Jesús agrega dos ejemplos prácticos a manera de ayudar a sus seguidores a entender todo lo que él les acaba de decir. Él insiste en este punto: la Nueva Ley es perfecta y completa, uno no debe de esperar otra Ley para agregar cualquier cosa a ella. San Pablo escribió lo siguiente a los Galatas: "Se lo dijimos antes y de nuevo se los repito: si alguno viene con un evangelio que no es el que ustedes recibieron, ¡fuera con él!" (Ga. 1:9)
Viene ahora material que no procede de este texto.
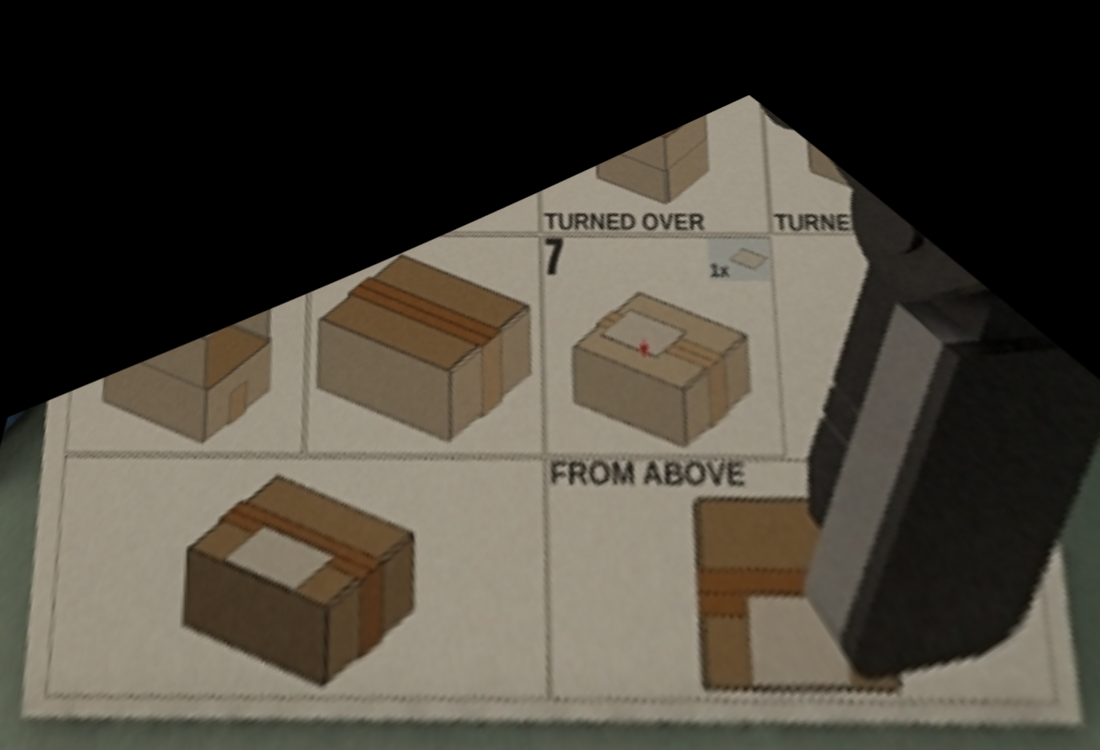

Lo que es Nuevo en Jesús es completo y perfecto. Esta no es cuestión de agregar una nueva pieza de tela a un traje viejo: el traje entero debe de ser renovado completamente. Esta no es cuestión de poner un vino nuevo dentro de pieles viejas: ambos, el contenido y el deposito deben de ser renovados al mismo tiempo. De hecho, cada liquido adquiere la forma del depósito: son las pieles nuevas las que dan al vino nuevo su forma. ¡El Convenio en Jesús es en verdad nuevo en toda su plenitud!


La Santísima Virgen Maria es ciertamente la que mejor ha entendido el significado de las palabras de Jesús. Por que esto es en Ella que, la Palabra fue hecha carne y el Nuevo Convenio fue concebido. Pidámosle su ayuda y sus oraciones, para que nos ayude en el camino de la conversión y renovación, siguiendo a Jesús!